Por otro lado, complementariamente a la existencia de sindicatos, en los países con Estado social parte sustantiva del modelo consiste en el derecho de los trabajadores a tener representantes en los directorios de las empresas. Públicas y privadas. Este ha sido el factor que ha hecho posible ganar en productividad y desarrollar las economías, generar nuevo conocimiento, aportar a mayores niveles de integración y paz social desde el mismo lugar en el que se genera la riqueza y claramente, disminuir las brechas de desigualdad en estas sociedades.


Con estos dos simples ejemplos, el de la vivienda y las relaciones laborales, podemos ejemplificar que en el Apruebo y el Rechazo hay dos modos de entender la convivencia social. En uno, el Apruebo, se gana en profundidad democrática, en paridad de género, en derechos sociales, en descentralización efectiva del poder, en protección de la naturaleza, reconocimiento a los pueblos originarios, respeto a las minorías, entre otros.
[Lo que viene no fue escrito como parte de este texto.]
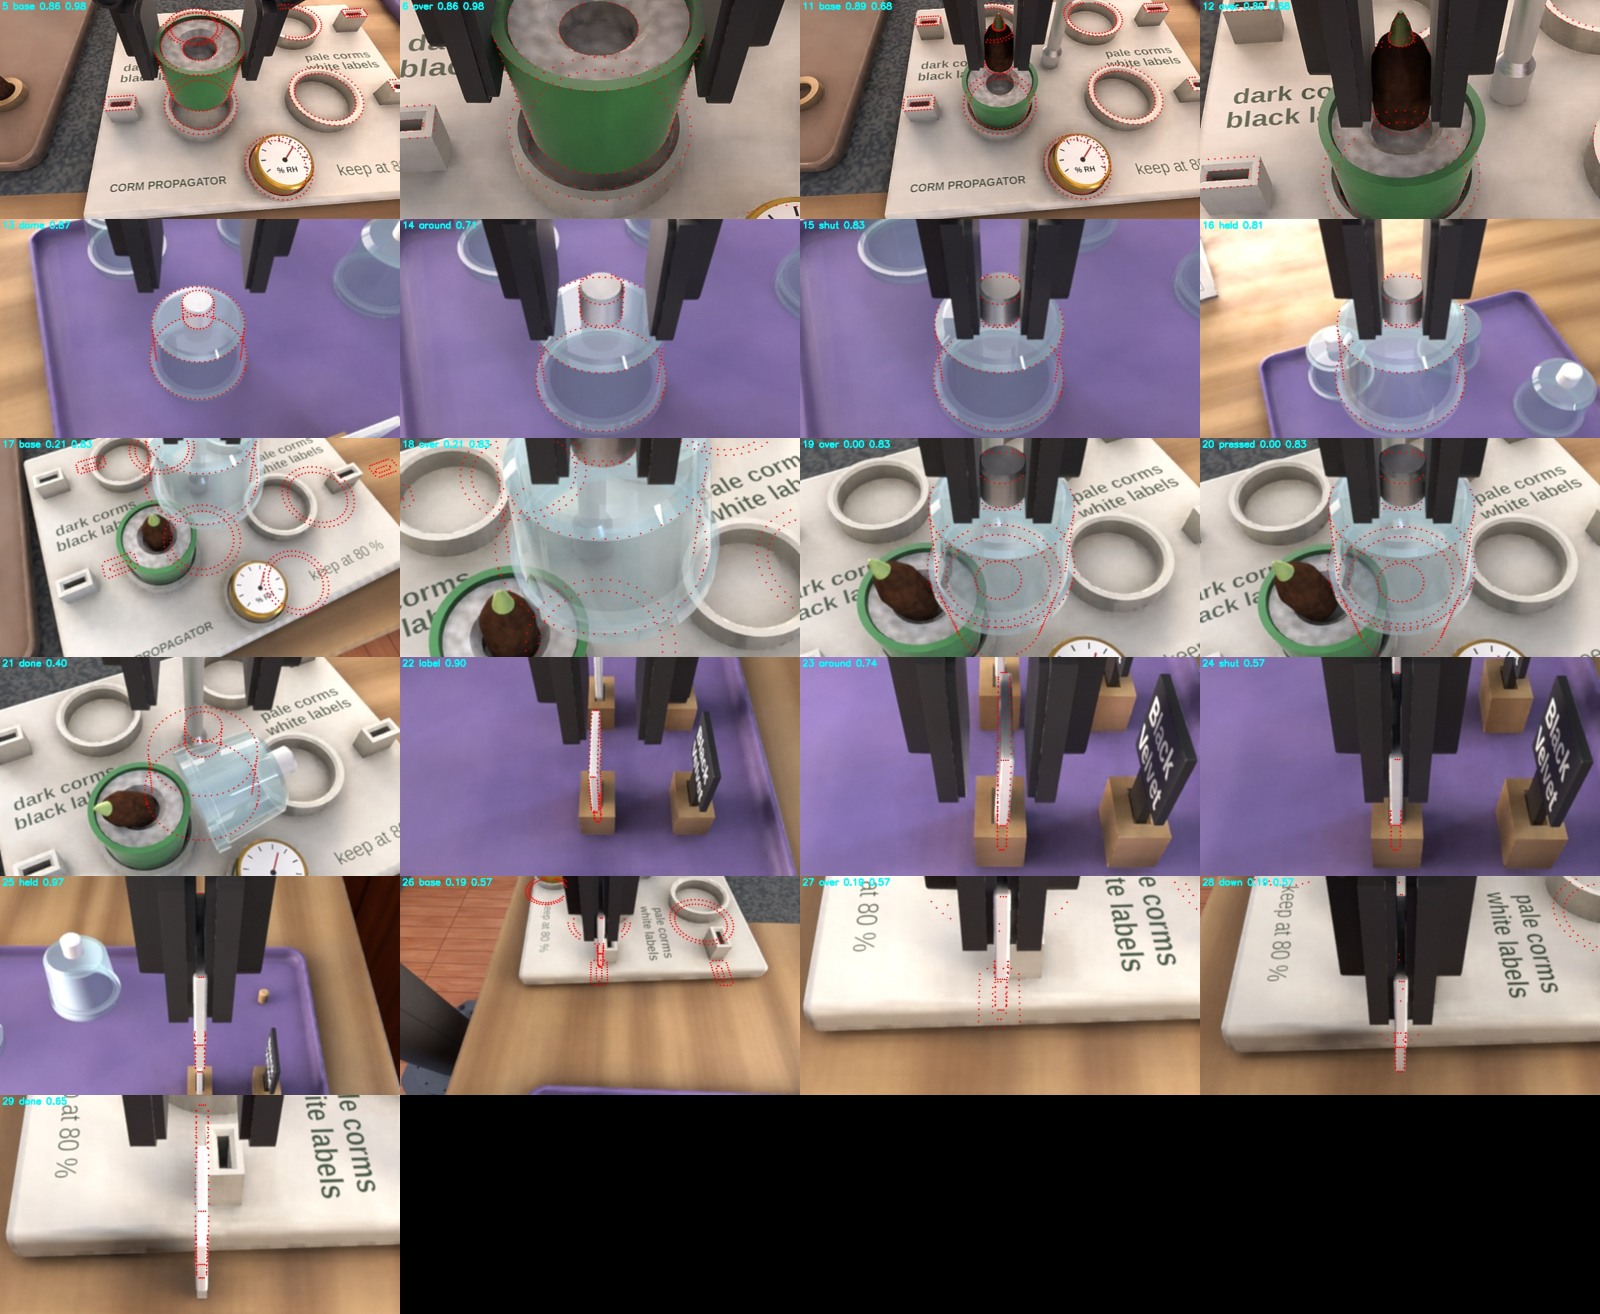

En cambio, la visión del Rechazo sigue anclada en los mismos paradigmas que condujeron a la revuelta, derechos mínimos y agregados intrascendentes que no modifican en nada lo sustantivo del Estado subsidiario y sus negativas consecuencias para la convivencia social. Hay sectores que no quieren entender que el tema que nos divide no son las opiniones que cada uno tiene el derecho a defender. El tema que nos divide es el de la desigualdad, el de las diferencias sociales aberrantes y el cinismo que se despliega para disfrazar una realidad incontrarrestable, que no se puede seguir negando ni tapando con un dedo.


Con todas sus limitaciones y claroscuros, el futuro está mucho mejor dibujado en la propuesta de nueva Constitución. Se acerca mucho más a un tipo de sociedad más justa e inclusiva, que mira de frente los problemas del siglo XXI. Sabemos que sociedades humanas perfectas no existen, pero también sabemos que hay unas más dignas y decentes que otras.


Uno de los pilares que marca las diferencias entre la opción Apruebo y la opción Rechazo, está contenida en el Estado Social Democrático de Derecho. A partir de él se podrá comenzar a construir la así llamada “casa de todos”. Esa es la mejor salida que un país como el nuestro puede alcanzar, no es una parodia, no es gatopardismo a partir del cual sigamos haciendo más de lo mismo.


Al respecto, cabe una última pregunta: Si la derecha en la Convención votó en contra del Estado social ¿Por qué motivo habría que creerles ahora que están a favor de él, cuando al momento de votarlo en la Convención, el lunes 11 de abril, lo descartaron votándolo en contra?